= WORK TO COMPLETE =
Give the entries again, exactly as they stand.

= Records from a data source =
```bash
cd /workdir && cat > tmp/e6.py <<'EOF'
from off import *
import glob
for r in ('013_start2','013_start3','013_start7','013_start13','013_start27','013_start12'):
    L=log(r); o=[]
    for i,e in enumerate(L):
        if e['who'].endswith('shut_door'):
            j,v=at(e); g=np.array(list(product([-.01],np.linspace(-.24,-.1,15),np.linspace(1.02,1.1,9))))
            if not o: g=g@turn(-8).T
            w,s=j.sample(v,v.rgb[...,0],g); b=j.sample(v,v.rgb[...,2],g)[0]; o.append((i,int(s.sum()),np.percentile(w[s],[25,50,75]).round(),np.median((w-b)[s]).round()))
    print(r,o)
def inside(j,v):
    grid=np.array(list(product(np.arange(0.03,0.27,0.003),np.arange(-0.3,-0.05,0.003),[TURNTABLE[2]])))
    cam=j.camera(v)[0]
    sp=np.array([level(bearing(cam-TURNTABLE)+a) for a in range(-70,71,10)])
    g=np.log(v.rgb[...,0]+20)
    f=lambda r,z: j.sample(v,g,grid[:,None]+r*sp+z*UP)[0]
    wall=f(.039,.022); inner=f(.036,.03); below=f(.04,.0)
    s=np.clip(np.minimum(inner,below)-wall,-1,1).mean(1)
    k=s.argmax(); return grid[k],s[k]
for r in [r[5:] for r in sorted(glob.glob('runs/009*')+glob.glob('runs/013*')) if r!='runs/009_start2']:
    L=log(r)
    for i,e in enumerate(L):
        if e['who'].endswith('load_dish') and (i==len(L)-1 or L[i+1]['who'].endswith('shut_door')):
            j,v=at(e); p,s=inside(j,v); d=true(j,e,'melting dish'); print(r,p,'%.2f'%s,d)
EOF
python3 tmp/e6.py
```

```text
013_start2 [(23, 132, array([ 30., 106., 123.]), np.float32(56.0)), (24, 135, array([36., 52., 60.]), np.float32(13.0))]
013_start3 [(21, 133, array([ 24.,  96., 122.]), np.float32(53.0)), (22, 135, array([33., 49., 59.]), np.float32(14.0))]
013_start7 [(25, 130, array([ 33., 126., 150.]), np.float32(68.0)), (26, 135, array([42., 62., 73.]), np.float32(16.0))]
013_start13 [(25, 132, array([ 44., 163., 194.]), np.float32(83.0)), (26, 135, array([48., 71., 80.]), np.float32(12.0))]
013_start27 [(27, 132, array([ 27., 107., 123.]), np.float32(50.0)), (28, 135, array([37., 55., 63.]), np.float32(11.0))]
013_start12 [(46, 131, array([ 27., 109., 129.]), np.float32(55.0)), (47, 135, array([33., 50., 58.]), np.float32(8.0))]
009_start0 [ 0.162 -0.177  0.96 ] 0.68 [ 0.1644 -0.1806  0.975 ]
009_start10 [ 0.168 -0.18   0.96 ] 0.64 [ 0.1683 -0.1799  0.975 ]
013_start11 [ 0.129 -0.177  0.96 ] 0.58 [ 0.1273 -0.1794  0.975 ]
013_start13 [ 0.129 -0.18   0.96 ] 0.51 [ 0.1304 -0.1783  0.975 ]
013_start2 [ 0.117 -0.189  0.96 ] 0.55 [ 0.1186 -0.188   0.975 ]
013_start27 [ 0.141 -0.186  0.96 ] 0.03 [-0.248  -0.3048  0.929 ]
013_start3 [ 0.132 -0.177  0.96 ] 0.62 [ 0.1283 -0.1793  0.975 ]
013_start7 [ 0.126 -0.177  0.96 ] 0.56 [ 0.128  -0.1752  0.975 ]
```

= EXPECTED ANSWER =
```bash
cd /workdir && cat > tmp/e6.py <<'EOF'
from off import *
import glob
for r in ('013_start2','013_start3','013_start7','013_start13','013_start27','013_start12'):
    L=log(r); o=[]
    for i,e in enumerate(L):
        if e['who'].endswith('shut_door'):
            j,v=at(e); g=np.array(list(product([-.01],np.linspace(-.24,-.1,15),np.linspace(1.02,1.1,9))))
            if not o: g=g@turn(-8).T
            w,s=j.sample(v,v.rgb[...,0],g); b=j.sample(v,v.rgb[...,2],g)[0]; o.append((i,int(s.sum()),np.percentile(w[s],[25,50,75]).round(),np.median((w-b)[s]).round()))
    print(r,o)
def inside(j,v):
    grid=np.array(list(product(np.arange(0.03,0.27,0.003),np.arange(-0.3,-0.05,0.003),[TURNTABLE[2]])))
    cam=j.camera(v)[0]
    sp=np.array([level(bearing(cam-TURNTABLE)+a) for a in range(-70,71,10)])
    g=np.log(v.rgb[...,0]+20)
    f=lambda r,z: j.sample(v,g,grid[:,None]+r*sp+z*UP)[0]
    wall=f(.039,.022); inner=f(.036,.03); below=f(.04,.0)
    s=np.clip(np.minimum(inner,below)-wall,-1,1).mean(1)
    k=s.argmax(); return grid[k],s[k]
for r in [r[5:] for r in sorted(glob.glob('runs/009*')+glob.glob('runs/013*')) if r!='runs/009_start2']:
    L=log(r)
    for i,e in enumerate(L):
        if e['who'].endswith('load_dish') and (i==len(L)-1 or L[i+1]['who'].endswith('shut_door')):
            j,v=at(e); p,s=inside(j,v); d=true(j,e,'melting dish'); print(r,p,'%.2f'%s,d)
EOF
python3 tmp/e6.py
```

```text
013_start2 [(23, 132, array([ 30., 106., 123.]), np.float32(56.0)), (24, 135, array([36., 52., 60.]), np.float32(13.0))]
013_start3 [(21, 133, array([ 24.,  96., 122.]), np.float32(53.0)), (22, 135, array([33., 49., 59.]), np.float32(14.0))]
013_start7 [(25, 130, array([ 33., 126., 150.]), np.float32(68.0)), (26, 135, array([42., 62., 73.]), np.float32(16.0))]
013_start13 [(25, 132, array([ 44., 163., 194.]), np.float32(83.0)), (26, 135, array([48., 71., 80.]), np.float32(12.0))]
013_start27 [(27, 132, array([ 27., 107., 123.]), np.float32(50.0)), (28, 135, array([37., 55., 63.]), np.float32(11.0))]
013_start12 [(46, 131, array([ 27., 109., 129.]), np.float32(55.0)), (47, 135, array([33., 50., 58.]), np.float32(8.0))]
009_start0 [ 0.162 -0.177  0.96 ] 0.68 [ 0.1644 -0.1806  0.975 ]
009_start10 [ 0.168 -0.18   0.96 ] 0.64 [ 0.1683 -0.1799  0.975 ]
013_start11 [ 0.129 -0.177  0.96 ] 0.58 [ 0.1273 -0.1794  0.975 ]
013_start13 [ 0.129 -0.18   0.96 ] 0.51 [ 0.1304 -0.1783  0.975 ]
013_start2 [ 0.117 -0.189  0.96 ] 0.55 [ 0.1186 -0.188   0.975 ]
013_start27 [ 0.141 -0.186  0.96 ] 0.03 [-0.248  -0.3048  0.929 ]
013_start3 [ 0.132 -0.177  0.96 ] 0.62 [ 0.1283 -0.1793  0.975 ]
013_start7 [ 0.126 -0.177  0.96 ] 0.56 [ 0.128  -0.1752  0.975 ]
```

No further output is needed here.